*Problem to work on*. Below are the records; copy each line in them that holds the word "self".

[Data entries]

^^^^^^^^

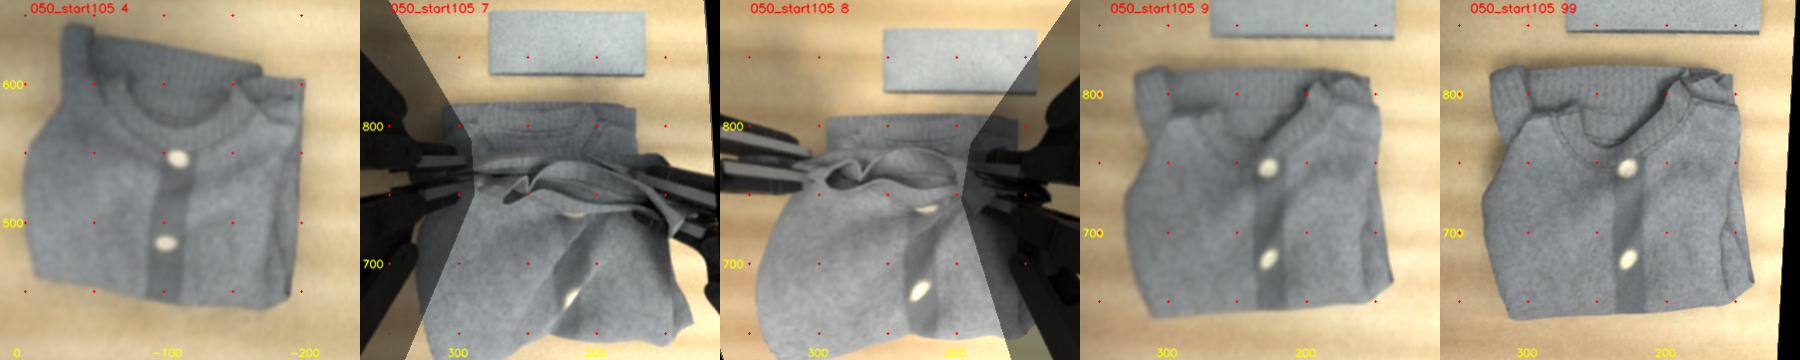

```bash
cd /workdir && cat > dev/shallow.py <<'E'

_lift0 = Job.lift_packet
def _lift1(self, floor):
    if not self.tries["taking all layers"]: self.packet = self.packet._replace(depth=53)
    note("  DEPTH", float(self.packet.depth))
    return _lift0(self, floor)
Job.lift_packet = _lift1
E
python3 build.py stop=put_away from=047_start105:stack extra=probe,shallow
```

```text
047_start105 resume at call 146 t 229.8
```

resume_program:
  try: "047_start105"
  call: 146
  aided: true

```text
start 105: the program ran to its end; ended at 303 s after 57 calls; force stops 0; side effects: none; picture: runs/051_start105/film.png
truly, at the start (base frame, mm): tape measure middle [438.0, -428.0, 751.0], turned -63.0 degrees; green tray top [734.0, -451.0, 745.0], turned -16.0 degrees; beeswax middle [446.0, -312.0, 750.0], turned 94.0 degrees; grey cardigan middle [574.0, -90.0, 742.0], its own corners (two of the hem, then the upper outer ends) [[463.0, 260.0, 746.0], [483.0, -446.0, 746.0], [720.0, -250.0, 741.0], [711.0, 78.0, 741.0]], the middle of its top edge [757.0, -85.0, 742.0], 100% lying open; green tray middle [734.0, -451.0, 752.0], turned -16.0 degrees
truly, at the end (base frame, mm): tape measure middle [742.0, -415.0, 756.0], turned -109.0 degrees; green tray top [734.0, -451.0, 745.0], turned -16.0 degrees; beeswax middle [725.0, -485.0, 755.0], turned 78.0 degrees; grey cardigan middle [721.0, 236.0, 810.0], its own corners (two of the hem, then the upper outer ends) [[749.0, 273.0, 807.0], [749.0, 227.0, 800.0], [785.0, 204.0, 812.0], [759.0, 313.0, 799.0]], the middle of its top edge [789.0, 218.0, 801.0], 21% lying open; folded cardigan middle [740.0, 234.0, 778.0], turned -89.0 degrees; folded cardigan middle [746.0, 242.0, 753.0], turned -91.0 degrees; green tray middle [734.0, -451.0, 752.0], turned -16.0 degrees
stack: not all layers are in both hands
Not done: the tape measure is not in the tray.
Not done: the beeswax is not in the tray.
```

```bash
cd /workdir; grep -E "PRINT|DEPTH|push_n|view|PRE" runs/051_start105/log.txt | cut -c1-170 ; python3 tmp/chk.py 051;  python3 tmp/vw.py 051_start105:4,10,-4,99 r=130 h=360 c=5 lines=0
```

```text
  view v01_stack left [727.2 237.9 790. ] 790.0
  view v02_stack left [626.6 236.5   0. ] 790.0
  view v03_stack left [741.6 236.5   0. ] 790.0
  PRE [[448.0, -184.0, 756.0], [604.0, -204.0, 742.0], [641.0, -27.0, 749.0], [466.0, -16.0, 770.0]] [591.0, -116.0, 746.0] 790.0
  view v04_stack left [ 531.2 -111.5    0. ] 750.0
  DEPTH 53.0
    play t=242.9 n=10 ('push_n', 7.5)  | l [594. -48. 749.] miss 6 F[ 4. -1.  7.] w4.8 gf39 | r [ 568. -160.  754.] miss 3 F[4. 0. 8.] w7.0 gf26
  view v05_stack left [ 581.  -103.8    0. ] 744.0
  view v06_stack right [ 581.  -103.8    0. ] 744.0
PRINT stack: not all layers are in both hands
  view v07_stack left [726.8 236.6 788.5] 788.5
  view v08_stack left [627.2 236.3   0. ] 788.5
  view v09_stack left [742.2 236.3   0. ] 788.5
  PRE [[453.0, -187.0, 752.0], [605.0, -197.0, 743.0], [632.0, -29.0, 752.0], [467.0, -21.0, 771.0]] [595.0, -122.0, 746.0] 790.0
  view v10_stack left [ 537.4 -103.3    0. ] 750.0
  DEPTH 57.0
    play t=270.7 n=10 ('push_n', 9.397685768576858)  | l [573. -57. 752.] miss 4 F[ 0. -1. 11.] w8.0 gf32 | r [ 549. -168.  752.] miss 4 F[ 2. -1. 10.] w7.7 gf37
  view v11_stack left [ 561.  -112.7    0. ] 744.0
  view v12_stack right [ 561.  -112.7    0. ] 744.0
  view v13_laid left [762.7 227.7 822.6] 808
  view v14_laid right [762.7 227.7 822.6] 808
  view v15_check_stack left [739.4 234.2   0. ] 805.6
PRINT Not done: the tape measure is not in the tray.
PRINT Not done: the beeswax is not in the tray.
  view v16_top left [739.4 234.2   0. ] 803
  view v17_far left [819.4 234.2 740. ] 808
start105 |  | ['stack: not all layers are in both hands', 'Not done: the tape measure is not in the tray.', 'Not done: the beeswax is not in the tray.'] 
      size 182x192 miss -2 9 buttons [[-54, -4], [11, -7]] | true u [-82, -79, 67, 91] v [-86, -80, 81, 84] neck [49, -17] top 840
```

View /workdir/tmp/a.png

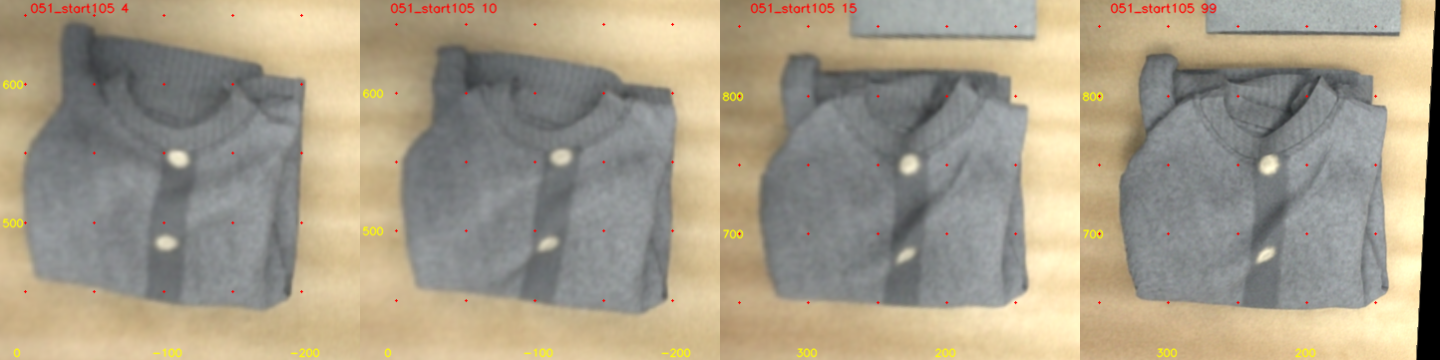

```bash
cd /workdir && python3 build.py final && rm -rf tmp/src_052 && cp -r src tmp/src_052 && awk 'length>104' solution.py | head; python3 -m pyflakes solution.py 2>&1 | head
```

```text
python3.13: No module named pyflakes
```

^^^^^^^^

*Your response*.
def _lift1(self, floor):
    if not self.tries["taking all layers"]: self.packet = self.packet._replace(depth=53)
    note("  DEPTH", float(self.packet.depth))
    return _lift0(self, floor)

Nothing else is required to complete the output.